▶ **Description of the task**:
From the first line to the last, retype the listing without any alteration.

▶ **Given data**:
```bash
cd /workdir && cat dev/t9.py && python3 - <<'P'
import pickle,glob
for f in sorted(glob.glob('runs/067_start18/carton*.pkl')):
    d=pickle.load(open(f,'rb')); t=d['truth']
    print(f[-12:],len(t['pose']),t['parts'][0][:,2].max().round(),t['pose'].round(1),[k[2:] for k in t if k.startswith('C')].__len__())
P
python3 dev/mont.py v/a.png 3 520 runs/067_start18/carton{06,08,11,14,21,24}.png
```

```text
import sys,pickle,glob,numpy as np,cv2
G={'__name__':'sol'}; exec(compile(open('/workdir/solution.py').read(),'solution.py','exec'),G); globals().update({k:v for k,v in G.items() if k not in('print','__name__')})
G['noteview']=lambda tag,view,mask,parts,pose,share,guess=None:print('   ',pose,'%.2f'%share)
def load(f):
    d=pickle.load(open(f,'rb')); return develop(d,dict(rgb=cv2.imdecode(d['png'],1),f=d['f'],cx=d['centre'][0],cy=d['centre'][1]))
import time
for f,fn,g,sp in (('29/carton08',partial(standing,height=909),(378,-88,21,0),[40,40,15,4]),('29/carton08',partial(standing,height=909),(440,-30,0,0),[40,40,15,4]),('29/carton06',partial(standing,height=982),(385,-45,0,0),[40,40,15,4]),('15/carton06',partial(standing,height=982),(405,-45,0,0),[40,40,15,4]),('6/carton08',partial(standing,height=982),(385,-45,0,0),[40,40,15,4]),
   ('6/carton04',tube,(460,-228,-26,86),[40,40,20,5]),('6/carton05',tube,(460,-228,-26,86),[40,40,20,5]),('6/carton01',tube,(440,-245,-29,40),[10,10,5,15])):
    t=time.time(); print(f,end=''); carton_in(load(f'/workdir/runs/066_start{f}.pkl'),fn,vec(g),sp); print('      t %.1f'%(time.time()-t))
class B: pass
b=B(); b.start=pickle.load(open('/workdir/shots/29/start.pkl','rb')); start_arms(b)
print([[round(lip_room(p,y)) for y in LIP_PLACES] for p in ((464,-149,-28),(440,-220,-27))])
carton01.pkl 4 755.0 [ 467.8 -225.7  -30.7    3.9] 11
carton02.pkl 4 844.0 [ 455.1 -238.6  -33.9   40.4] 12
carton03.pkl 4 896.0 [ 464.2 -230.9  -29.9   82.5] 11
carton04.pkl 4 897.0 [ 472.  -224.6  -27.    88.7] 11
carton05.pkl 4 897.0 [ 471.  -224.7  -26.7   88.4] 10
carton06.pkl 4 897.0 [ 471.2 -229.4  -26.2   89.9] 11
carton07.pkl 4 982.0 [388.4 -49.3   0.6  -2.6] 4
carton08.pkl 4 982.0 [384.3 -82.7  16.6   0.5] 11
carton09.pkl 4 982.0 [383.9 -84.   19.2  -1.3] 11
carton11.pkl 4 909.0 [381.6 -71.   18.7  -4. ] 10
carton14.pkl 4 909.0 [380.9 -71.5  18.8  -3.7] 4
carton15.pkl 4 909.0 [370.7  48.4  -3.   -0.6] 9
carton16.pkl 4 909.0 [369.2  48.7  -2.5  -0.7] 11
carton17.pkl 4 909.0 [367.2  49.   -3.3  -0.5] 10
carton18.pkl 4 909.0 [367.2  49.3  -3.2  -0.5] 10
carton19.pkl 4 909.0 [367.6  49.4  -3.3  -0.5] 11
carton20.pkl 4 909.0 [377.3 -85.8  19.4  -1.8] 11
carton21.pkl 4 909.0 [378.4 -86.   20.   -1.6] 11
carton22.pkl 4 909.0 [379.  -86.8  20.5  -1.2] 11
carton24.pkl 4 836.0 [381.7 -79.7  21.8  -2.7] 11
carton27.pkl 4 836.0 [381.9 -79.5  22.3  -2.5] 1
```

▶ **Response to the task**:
```bash
cd /workdir && cat dev/t9.py && python3 - <<'P'
import pickle,glob
for f in sorted(glob.glob('runs/067_start18/carton*.pkl')):
    d=pickle.load(open(f,'rb')); t=d['truth']
    print(f[-12:],len(t['pose']),t['parts'][0][:,2].max().round(),t['pose'].round(1),[k[2:] for k in t if k.startswith('C')].__len__())
P
python3 dev/mont.py v/a.png 3 520 runs/067_start18/carton{06,08,11,14,21,24}.png
```

```text
import sys,pickle,glob,numpy as np,cv2
G={'__name__':'sol'}; exec(compile(open('/workdir/solution.py').read(),'solution.py','exec'),G); globals().update({k:v for k,v in G.items() if k not in('print','__name__')})
G['noteview']=lambda tag,view,mask,parts,pose,share,guess=None:print('   ',pose,'%.2f'%share)
def load(f):
    d=pickle.load(open(f,'rb')); return develop(d,dict(rgb=cv2.imdecode(d['png'],1),f=d['f'],cx=d['centre'][0],cy=d['centre'][1]))
import time
for f,fn,g,sp in (('29/carton08',partial(standing,height=909),(378,-88,21,0),[40,40,15,4]),('29/carton08',partial(standing,height=909),(440,-30,0,0),[40,40,15,4]),('29/carton06',partial(standing,height=982),(385,-45,0,0),[40,40,15,4]),('15/carton06',partial(standing,height=982),(405,-45,0,0),[40,40,15,4]),('6/carton08',partial(standing,height=982),(385,-45,0,0),[40,40,15,4]),
   ('6/carton04',tube,(460,-228,-26,86),[40,40,20,5]),('6/carton05',tube,(460,-228,-26,86),[40,40,20,5]),('6/carton01',tube,(440,-245,-29,40),[10,10,5,15])):
    t=time.time(); print(f,end=''); carton_in(load(f'/workdir/runs/066_start{f}.pkl'),fn,vec(g),sp); print('      t %.1f'%(time.time()-t))
class B: pass
b=B(); b.start=pickle.load(open('/workdir/shots/29/start.pkl','rb')); start_arms(b)
print([[round(lip_room(p,y)) for y in LIP_PLACES] for p in ((464,-149,-28),(440,-220,-27))])
carton01.pkl 4 755.0 [ 467.8 -225.7  -30.7    3.9] 11
carton02.pkl 4 844.0 [ 455.1 -238.6  -33.9   40.4] 12
carton03.pkl 4 896.0 [ 464.2 -230.9  -29.9   82.5] 11
carton04.pkl 4 897.0 [ 472.  -224.6  -27.    88.7] 11
carton05.pkl 4 897.0 [ 471.  -224.7  -26.7   88.4] 10
carton06.pkl 4 897.0 [ 471.2 -229.4  -26.2   89.9] 11
carton07.pkl 4 982.0 [388.4 -49.3   0.6  -2.6] 4
carton08.pkl 4 982.0 [384.3 -82.7  16.6   0.5] 11
carton09.pkl 4 982.0 [383.9 -84.   19.2  -1.3] 11
carton11.pkl 4 909.0 [381.6 -71.   18.7  -4. ] 10
carton14.pkl 4 909.0 [380.9 -71.5  18.8  -3.7] 4
carton15.pkl 4 909.0 [370.7  48.4  -3.   -0.6] 9
carton16.pkl 4 909.0 [369.2  48.7  -2.5  -0.7] 11
carton17.pkl 4 909.0 [367.2  49.   -3.3  -0.5] 10
carton18.pkl 4 909.0 [367.2  49.3  -3.2  -0.5] 10
carton19.pkl 4 909.0 [367.6  49.4  -3.3  -0.5] 11
carton20.pkl 4 909.0 [377.3 -85.8  19.4  -1.8] 11
carton21.pkl 4 909.0 [378.4 -86.   20.   -1.6] 11
carton22.pkl 4 909.0 [379.  -86.8  20.5  -1.2] 11
carton24.pkl 4 836.0 [381.7 -79.7  21.8  -2.7] 11
carton27.pkl 4 836.0 [381.9 -79.5  22.3  -2.5] 1
```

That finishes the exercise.